Claudius also spelled Clodius    (flourished 1st century BC), most eminent of the Roman tragedians, contemporary and intimate friend of Cicero, whom he instructed in elocution, and regarded by Horace as the equal of the great Roman comic actor Roscius. Aesopus became completely absorbed in his roles; the biographer Plutarch mentions that, while playing the part of Atreus deliberating revenge, Aesopus forgot himself and in the heat of the moment struck and killed another actor. Aesopus made a last appearance in 55 BC at the dedication of the Roman ruler Pompey’s new theatre; Cicero mentions that Aesopus was advanced in years at that time.[9]

Renaissance Tragedy
Shakespeare
Tragedy was lost with the fall of the Roman Empire, but redeemed in the Renaissance. Shakespeare is often credited with revolutionising and changing the face of tragedy. Professor Helen Cooper described Hamlet as ‘the first psychological tragedy’, and Hamlet is thought to have created the framework for all other tragedies.
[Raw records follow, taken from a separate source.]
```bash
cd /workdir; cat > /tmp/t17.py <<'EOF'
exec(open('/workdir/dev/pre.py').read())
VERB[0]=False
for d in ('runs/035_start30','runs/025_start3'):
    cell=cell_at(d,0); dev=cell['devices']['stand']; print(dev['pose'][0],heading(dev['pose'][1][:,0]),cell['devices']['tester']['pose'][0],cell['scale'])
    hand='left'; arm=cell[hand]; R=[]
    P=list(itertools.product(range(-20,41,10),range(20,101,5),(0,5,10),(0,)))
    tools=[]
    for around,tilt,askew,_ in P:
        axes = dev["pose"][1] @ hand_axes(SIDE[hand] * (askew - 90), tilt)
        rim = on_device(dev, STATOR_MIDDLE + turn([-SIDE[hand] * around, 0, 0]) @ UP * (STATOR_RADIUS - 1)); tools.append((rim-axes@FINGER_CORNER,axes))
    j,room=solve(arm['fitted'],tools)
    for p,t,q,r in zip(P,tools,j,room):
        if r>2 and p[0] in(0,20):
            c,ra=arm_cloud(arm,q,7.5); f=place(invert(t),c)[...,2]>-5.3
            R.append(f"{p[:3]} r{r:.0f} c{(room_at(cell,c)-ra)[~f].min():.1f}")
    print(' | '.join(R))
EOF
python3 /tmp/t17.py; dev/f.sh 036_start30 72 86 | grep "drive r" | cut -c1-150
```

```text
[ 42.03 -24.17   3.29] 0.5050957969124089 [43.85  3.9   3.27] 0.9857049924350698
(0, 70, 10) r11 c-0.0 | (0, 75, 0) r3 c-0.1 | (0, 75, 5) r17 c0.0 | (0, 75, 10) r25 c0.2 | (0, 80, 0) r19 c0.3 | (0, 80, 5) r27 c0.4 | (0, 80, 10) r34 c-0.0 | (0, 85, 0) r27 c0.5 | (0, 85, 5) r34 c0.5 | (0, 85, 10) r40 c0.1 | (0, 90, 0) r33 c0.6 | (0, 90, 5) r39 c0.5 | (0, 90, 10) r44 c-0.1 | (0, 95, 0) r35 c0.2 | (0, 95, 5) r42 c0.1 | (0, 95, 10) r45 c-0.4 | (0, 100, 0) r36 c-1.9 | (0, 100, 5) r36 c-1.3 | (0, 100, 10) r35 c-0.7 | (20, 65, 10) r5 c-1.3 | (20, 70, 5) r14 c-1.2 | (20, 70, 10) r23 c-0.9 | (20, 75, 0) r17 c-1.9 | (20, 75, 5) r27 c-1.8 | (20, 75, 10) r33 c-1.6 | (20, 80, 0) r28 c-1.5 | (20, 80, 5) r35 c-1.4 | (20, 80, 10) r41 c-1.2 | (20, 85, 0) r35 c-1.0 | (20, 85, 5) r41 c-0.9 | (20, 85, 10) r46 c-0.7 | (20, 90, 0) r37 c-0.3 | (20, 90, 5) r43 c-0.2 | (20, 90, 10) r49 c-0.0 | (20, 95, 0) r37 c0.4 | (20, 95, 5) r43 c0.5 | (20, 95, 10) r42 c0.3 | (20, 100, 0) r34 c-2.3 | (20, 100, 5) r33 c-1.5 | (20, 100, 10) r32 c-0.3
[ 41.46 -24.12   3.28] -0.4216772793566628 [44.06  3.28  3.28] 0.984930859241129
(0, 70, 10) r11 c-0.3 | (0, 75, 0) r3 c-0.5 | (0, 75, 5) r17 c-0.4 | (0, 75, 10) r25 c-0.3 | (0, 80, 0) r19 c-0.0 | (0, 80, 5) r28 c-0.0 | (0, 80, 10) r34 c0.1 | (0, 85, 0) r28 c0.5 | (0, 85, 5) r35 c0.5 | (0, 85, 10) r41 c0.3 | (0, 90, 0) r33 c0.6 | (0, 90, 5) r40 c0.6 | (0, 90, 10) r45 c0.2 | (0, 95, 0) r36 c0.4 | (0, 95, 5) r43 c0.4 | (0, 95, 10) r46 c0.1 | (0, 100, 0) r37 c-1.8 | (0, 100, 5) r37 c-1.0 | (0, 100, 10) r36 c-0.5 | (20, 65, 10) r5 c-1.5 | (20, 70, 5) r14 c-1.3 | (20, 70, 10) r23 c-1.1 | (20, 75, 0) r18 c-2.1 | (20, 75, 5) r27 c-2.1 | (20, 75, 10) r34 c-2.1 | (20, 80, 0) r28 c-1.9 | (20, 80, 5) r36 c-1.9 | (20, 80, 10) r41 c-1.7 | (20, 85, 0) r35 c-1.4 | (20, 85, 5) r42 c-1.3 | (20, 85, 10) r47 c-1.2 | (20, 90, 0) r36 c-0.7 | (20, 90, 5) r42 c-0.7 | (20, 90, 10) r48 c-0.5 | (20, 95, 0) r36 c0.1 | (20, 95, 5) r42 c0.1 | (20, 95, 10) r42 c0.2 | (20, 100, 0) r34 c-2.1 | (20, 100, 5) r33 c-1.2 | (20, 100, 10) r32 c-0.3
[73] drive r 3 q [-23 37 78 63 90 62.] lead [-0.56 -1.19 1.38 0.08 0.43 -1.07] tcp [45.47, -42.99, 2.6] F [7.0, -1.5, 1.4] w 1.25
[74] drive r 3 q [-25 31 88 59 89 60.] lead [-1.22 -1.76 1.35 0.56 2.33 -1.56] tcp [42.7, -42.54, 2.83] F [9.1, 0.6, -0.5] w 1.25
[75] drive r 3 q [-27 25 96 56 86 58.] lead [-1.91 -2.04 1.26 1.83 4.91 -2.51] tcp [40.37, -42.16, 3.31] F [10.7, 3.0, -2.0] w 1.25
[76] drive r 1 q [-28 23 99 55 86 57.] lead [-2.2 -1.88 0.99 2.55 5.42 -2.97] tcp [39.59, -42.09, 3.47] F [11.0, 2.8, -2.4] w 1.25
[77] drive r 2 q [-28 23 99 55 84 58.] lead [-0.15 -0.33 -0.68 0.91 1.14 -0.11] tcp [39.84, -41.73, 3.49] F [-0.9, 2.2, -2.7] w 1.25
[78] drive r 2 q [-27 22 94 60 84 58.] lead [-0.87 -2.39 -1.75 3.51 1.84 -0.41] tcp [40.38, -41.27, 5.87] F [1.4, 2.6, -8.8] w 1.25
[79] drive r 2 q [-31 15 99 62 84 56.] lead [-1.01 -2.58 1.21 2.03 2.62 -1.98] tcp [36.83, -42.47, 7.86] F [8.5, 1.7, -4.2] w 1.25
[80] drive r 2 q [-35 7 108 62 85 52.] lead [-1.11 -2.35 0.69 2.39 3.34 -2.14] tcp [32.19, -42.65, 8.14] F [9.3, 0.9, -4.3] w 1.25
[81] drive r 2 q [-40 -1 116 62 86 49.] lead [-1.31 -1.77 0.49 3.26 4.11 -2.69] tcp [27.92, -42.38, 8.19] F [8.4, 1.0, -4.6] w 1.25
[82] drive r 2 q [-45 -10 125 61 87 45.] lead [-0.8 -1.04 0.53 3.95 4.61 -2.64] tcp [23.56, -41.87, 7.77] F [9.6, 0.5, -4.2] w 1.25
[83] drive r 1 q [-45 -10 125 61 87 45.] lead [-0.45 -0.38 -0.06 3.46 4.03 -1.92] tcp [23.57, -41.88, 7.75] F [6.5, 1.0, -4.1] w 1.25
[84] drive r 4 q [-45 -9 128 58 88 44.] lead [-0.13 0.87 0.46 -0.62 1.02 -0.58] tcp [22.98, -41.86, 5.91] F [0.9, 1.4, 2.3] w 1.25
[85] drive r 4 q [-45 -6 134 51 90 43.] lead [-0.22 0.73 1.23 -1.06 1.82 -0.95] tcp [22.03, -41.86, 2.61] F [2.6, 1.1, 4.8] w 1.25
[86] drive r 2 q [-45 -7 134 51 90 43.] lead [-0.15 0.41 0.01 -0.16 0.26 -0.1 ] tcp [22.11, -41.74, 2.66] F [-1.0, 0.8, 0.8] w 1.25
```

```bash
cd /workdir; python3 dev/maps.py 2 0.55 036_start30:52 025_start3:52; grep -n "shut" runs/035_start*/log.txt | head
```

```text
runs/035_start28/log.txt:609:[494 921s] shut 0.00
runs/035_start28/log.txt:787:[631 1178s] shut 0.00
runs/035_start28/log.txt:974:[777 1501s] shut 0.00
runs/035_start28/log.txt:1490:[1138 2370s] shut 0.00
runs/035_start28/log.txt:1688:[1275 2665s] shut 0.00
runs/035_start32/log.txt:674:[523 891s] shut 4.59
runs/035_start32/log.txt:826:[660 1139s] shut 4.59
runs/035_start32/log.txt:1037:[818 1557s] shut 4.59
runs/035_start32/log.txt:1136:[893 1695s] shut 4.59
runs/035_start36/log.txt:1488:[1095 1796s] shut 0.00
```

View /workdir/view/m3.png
Hamlet features many of the concepts created or by Aristotle, such as catharsis and a tragic hero with a flaw (arguably hesitation, also could be loving Ophelia, and an inability to play the role he thinks he should). Hamlet has been made into several films, including: Kenneth Branagh’s 1996 full length version, Laurence Olivier’s 1948 version, the Michael Almerevda modern re-telling in 2000 and the TV film of 1965 by Philip Saville.[10]
Another one of Shakespeare’s great tragedies is Romeo and Juliet which sees a true Renaissance twist on the classic tragedy with the love story becoming the central focus. Romeo could be seen to be the tragic hero, but both appear as a victim, which complicates things. Romeo and Juliet both die out of love for each other. The most famous film adaptation is Baz Luhrmann’s 1996 movie which sees the Montagues and Capulets as opposing gangs in modern day ‘Verona Beach’- a fictional location.

Modern Tragedy and Tragedy in film
Nietzsche
In his speculative work on the origins of Athenean tragedy, The Birth of Tragedy (1872), Nietzsche writes of this "two-fold mood": "the strange mixture and duality in the affects of the Dionysiac enthusiasts, that phenomenon whereby pain awakens pleasure while rejoicing wrings cries of agony from the breast. From highest joy there comes a cry of horror or a yearning lament at some irredeemable loss. In those Greek festivals there erupts what one might call a sentimental tendency in nature, as if it had cause to sigh over its dismemberment into individuals"  (Speirs 1999, 21) [11]
Modern tragic playwrights include Tennessee Williams and Henrik Ibsen
Tragedy in film is often seen in romantic films such as:
The Notebook, 2004












An old man tells an old woman the story of Noah and Ally, a young couple who are torn apart by class differences, only to meet years later and re-kindle their love. The ‘twist’ is that the old man and woman are Ally and Noah, Ally having developed dementia and cannot remember who Noah is. They die in bed together.
Moulin Rouge, 2001





A young writer falls in love with a performer and prostitute at the Moulin Rouge- Paris’ notorious club. His love is requited, but she is unable to be the person he wants her to be, and ends in tragedy when she dies suddenly from Tuberculosis.